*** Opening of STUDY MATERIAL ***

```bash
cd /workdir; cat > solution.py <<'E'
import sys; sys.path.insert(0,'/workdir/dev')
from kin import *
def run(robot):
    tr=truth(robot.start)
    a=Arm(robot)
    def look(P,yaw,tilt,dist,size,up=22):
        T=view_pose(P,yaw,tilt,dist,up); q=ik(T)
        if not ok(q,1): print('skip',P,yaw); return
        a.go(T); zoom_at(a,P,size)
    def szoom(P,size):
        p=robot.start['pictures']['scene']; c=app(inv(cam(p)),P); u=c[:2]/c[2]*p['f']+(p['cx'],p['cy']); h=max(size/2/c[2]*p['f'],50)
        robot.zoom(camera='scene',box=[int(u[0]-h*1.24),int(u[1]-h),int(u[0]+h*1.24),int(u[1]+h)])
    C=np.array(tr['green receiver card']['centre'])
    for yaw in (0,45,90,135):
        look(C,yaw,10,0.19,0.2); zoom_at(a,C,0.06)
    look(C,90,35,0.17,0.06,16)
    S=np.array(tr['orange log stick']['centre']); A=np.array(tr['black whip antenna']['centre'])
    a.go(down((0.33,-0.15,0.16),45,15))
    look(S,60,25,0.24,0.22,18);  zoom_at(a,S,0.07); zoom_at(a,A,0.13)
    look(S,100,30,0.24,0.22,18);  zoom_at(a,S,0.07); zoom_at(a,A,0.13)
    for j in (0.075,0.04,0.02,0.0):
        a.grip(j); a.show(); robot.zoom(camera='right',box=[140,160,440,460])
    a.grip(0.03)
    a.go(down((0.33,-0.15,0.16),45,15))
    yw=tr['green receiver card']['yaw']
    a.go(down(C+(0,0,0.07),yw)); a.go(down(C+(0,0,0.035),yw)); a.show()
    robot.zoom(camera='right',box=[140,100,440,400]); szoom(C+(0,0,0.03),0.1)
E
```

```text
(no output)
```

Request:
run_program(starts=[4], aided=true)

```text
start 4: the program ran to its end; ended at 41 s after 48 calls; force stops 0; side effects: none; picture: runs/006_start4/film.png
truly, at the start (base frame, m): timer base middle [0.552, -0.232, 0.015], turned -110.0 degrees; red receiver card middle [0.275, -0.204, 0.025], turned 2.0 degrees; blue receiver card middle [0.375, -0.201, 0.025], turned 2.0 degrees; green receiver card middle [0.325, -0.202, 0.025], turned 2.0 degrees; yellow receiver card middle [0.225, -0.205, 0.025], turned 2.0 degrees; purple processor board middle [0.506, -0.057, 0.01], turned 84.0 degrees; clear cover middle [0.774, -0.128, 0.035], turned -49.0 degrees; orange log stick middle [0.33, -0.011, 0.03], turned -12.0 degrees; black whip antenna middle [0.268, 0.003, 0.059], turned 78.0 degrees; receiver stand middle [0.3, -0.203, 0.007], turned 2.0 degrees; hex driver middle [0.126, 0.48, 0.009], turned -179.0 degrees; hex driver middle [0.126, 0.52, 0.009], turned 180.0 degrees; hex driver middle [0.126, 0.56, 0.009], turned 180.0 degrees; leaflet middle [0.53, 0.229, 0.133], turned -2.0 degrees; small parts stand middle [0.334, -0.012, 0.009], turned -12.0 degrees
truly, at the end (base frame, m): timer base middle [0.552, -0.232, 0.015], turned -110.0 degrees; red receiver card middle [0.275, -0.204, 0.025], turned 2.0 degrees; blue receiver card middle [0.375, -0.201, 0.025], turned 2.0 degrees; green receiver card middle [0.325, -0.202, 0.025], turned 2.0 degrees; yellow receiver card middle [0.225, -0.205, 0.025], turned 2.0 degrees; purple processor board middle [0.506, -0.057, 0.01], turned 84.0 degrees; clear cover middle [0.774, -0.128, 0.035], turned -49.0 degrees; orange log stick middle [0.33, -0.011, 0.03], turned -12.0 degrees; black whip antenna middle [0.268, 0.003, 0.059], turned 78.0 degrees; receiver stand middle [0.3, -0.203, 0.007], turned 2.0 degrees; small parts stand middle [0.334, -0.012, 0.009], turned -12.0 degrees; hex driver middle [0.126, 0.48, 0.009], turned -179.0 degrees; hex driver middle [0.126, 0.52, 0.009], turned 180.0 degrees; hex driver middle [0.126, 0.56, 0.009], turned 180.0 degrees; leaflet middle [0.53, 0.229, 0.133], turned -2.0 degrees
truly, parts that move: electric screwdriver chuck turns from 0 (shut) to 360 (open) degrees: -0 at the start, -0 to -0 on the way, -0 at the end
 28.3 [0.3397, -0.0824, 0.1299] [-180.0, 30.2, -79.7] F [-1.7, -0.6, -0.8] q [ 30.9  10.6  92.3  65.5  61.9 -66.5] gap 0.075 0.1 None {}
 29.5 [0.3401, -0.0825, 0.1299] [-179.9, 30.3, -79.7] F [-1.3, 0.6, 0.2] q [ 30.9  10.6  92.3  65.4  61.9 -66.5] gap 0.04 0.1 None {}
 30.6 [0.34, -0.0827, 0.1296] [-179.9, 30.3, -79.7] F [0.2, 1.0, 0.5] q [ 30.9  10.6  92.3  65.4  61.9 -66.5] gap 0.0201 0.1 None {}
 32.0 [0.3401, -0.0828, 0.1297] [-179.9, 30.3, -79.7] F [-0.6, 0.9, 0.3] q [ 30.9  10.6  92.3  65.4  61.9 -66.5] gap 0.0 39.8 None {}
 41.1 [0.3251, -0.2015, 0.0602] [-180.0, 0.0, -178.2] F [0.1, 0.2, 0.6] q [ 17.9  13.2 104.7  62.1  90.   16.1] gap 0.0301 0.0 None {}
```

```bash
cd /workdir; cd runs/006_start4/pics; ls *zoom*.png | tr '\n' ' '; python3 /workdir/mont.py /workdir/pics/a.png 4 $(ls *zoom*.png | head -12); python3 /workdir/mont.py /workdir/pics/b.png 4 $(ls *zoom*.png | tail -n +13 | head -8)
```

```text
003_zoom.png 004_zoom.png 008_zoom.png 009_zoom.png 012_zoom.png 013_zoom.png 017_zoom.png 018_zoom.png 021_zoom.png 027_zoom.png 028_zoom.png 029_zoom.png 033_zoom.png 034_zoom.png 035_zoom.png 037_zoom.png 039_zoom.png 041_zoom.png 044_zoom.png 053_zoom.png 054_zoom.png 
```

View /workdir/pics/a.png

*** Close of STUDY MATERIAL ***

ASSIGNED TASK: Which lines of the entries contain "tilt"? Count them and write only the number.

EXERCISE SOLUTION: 2